I’ve just completed a 4-session workshop on chemo-brain. It was extremely informative, but I have to say, the phrase “chemo-brain” seems a little light-hearted to me. It sounds like a Ben and Jerry’s ice cream flavor or maybe a kid’s board game. It’s neither. Chemo-brain is the happy name that’s been given to the serious effect that chemotherapy has on the cognitive function of cancer patients.
Before I was diagnosed, age had already played some tricks with my memory. We’ve all lost our keys, misplaced our wallets and opened the refrigerator door only to forget what we’re looking for. I remember one time, long before my treatment, telling someone that I couldn’t find my cell phone, to which they replied, “You’re talking on it!”
While absentmindedness is certainly one symptom of the neurotoxicity of chemotherapy, some of the other tricks your brain plays on you are pretty tricky.
Here’s what I’ve found:
You not only lose your train of thought, you don’t even know the name of the station.
In the middle of a sentence, I have totally forgotten the subject about which I am speaking. Now, if I plan to have a lengthy conversation, I start out by telling the person that I might forget what I’m talking about. I’ve found it actually makes people pay more attention to what I’m saying. Try it.
You make up words or call things by another name.
My daughter recently left the flat iron turned on. When I mentioned it to her, I said, “Next time, don’t forget to turn off the fire-ling.” It took her a minute to understand what I meant, but it turned out that I’d invented a pretty cool word. And it’s not half as bad as hearing someone say, “Heigth” as in “length, width, heigth.” I’ve already coined a number of phrases in my life like “Frankendating” – the phenomenon of dating several guys at the same time because each has only one decent attribute, e.g. one is funny, one is smart, one is sexy; and “Lilypadding” – when someone jumps into a relationship the second after ending one.
Your words get twisted on their way out of your mouth.

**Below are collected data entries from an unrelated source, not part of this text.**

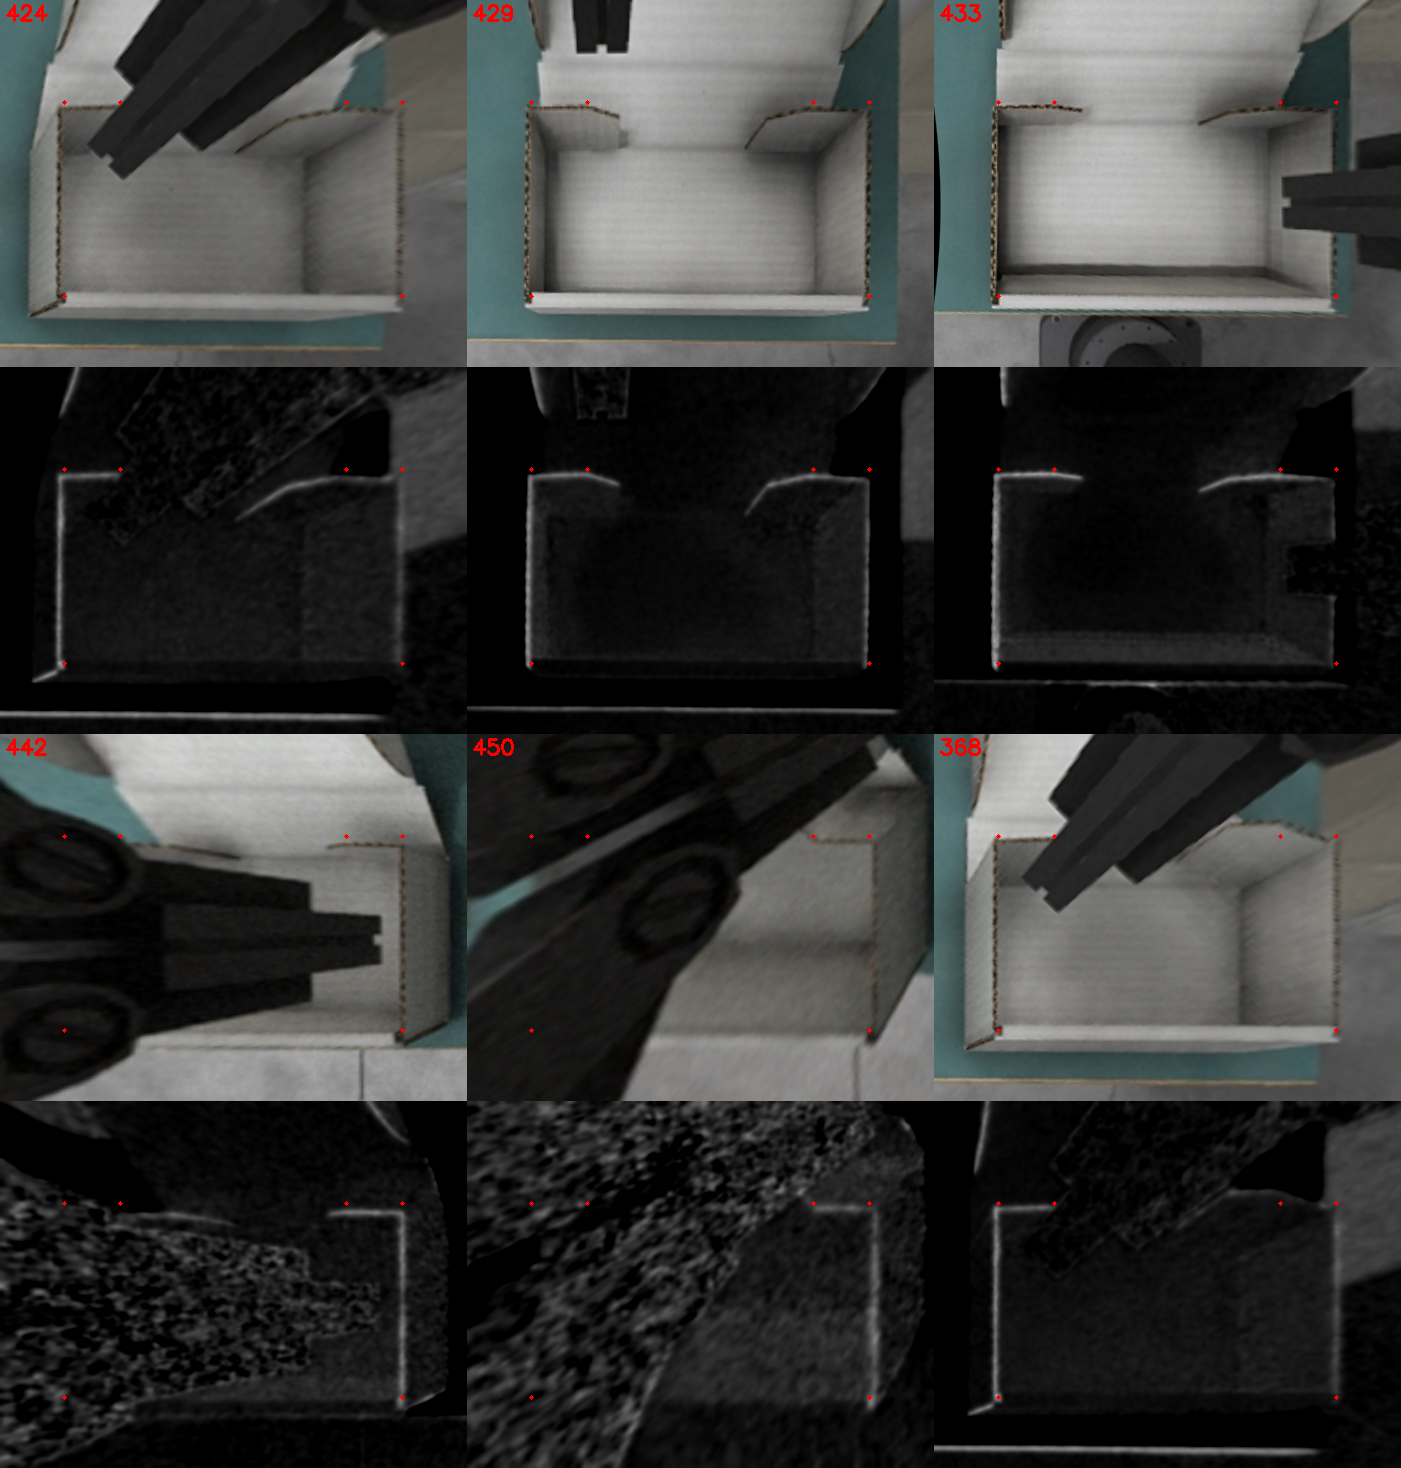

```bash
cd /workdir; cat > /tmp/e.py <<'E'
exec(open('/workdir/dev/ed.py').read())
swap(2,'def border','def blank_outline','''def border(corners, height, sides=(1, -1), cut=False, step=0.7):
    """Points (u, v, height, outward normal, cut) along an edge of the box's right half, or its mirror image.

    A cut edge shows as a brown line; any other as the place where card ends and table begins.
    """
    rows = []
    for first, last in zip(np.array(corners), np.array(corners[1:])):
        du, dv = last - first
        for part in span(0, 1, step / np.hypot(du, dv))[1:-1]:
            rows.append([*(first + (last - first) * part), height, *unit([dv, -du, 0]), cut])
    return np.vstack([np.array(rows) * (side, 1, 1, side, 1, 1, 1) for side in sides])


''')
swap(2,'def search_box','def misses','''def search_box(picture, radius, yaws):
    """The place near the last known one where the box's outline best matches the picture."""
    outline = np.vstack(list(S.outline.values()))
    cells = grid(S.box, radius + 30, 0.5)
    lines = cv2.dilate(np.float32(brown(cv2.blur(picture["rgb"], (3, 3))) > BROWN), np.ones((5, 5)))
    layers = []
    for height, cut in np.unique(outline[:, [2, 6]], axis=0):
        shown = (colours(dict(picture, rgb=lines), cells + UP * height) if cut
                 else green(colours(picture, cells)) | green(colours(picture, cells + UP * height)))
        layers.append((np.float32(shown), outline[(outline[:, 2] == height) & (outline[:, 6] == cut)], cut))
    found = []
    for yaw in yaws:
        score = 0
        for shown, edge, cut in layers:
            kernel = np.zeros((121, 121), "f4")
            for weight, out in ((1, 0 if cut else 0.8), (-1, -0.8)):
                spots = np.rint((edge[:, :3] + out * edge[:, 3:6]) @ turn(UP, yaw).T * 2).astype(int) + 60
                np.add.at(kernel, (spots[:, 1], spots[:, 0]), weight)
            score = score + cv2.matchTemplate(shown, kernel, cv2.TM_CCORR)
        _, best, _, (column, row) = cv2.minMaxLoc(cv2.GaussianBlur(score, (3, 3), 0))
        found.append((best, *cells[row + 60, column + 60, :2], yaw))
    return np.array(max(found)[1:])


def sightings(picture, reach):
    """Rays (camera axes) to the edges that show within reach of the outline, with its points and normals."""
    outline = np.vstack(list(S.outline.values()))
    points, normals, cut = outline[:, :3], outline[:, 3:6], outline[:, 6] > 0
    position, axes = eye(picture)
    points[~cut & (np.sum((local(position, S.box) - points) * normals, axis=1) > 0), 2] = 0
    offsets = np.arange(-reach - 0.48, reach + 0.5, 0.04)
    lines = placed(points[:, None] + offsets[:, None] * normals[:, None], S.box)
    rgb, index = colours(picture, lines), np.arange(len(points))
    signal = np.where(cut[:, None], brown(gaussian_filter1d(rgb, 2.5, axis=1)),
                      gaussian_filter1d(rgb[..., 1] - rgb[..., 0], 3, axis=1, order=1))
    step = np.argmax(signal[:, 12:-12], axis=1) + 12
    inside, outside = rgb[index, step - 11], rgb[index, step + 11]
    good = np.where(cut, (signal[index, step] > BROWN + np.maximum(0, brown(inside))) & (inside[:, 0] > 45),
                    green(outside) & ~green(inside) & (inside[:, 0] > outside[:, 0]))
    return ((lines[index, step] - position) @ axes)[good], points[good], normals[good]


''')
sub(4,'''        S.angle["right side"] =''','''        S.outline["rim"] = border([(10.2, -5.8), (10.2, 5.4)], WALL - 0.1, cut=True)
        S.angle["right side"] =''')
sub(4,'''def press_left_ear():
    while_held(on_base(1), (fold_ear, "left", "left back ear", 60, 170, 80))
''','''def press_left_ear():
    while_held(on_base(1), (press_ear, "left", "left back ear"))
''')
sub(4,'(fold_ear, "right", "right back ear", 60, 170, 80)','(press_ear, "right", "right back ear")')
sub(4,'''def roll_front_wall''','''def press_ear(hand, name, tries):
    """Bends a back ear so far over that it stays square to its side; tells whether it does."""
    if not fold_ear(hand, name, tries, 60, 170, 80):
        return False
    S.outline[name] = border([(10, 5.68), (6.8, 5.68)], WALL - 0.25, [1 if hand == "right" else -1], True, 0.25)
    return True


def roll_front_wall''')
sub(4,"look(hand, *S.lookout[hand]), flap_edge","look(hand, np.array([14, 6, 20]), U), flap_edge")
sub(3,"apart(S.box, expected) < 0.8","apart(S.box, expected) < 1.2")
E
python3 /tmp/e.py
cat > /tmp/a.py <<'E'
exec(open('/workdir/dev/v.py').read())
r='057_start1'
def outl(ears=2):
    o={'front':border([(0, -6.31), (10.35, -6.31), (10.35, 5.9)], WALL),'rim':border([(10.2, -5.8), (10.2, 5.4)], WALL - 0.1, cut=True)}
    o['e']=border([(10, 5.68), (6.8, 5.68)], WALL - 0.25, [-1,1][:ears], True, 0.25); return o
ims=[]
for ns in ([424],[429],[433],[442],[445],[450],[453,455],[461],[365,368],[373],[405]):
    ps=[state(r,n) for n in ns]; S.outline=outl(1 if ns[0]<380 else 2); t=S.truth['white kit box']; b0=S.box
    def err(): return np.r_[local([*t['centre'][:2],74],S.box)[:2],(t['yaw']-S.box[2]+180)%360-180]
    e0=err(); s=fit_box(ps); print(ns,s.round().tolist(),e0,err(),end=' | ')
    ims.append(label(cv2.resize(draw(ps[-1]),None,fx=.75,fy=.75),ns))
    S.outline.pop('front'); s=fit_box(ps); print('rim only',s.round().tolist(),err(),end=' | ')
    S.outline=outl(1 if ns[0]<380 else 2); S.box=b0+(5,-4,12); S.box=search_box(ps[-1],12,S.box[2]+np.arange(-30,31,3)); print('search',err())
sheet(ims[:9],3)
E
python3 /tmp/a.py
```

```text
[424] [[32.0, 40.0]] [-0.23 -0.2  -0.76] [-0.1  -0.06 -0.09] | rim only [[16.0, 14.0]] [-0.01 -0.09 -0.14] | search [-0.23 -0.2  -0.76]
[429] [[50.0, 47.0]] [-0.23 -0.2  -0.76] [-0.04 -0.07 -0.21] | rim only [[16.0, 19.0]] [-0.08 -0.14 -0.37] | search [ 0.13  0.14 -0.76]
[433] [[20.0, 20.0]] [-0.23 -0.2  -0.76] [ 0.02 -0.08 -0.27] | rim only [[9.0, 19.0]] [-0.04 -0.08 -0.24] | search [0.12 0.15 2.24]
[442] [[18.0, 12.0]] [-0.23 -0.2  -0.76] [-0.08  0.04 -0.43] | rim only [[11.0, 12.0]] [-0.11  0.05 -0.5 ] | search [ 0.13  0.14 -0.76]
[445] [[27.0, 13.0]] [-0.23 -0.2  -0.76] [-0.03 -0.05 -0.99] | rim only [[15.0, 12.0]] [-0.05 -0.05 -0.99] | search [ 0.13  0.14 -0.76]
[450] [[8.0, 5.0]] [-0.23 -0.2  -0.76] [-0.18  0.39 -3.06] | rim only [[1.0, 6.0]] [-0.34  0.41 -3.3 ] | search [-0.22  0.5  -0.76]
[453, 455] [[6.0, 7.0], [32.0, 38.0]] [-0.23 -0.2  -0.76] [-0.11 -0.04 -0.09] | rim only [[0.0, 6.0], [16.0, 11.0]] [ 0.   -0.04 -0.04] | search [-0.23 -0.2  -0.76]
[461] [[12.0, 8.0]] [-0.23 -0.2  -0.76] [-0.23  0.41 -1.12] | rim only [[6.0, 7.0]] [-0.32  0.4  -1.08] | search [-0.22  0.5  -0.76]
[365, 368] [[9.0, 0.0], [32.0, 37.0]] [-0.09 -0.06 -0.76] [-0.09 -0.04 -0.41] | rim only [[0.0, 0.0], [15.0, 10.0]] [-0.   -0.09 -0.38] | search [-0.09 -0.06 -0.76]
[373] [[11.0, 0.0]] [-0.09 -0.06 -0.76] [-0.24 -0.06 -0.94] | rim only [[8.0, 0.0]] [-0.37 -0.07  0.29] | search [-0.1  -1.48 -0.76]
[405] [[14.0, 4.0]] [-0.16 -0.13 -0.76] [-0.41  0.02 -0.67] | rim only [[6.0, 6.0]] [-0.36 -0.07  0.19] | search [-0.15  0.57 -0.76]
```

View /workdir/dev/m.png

And speaking of getting off the train: When my daughter came up to see me, I asked her if “the crain was trowded.” I actually delight in these crazy twists of the tongue and when it happens, I will repeat them several times.
You mix up your metaphors
Just yesterday, I said, “I’ll burn that bridge when I come to it” and a few weeks ago, “That’s a horse from a different mother.” Well, at least I have an excuse. I remember a friend who was quite brilliant once said; “I’m not going to put all my chickens in one basket.” I guess it happens to the best of us.
You have short-term memory loss.
Frequently, I’ll watch a show on TV or go to a movie and then, the next day, have absolutely no idea what it was about. I guess I can chalk it up to bad television or cinema. Heck, I still know every word to every Beatles’ song. Isn’t that what’s really important??
You have difficulty concentrating on a single task
I have no excuse for this except that I’ve never done it before. I’ve always watched TV, surfed the Web and knitted at the same time. Concentrating on one thing is soooo inefficient.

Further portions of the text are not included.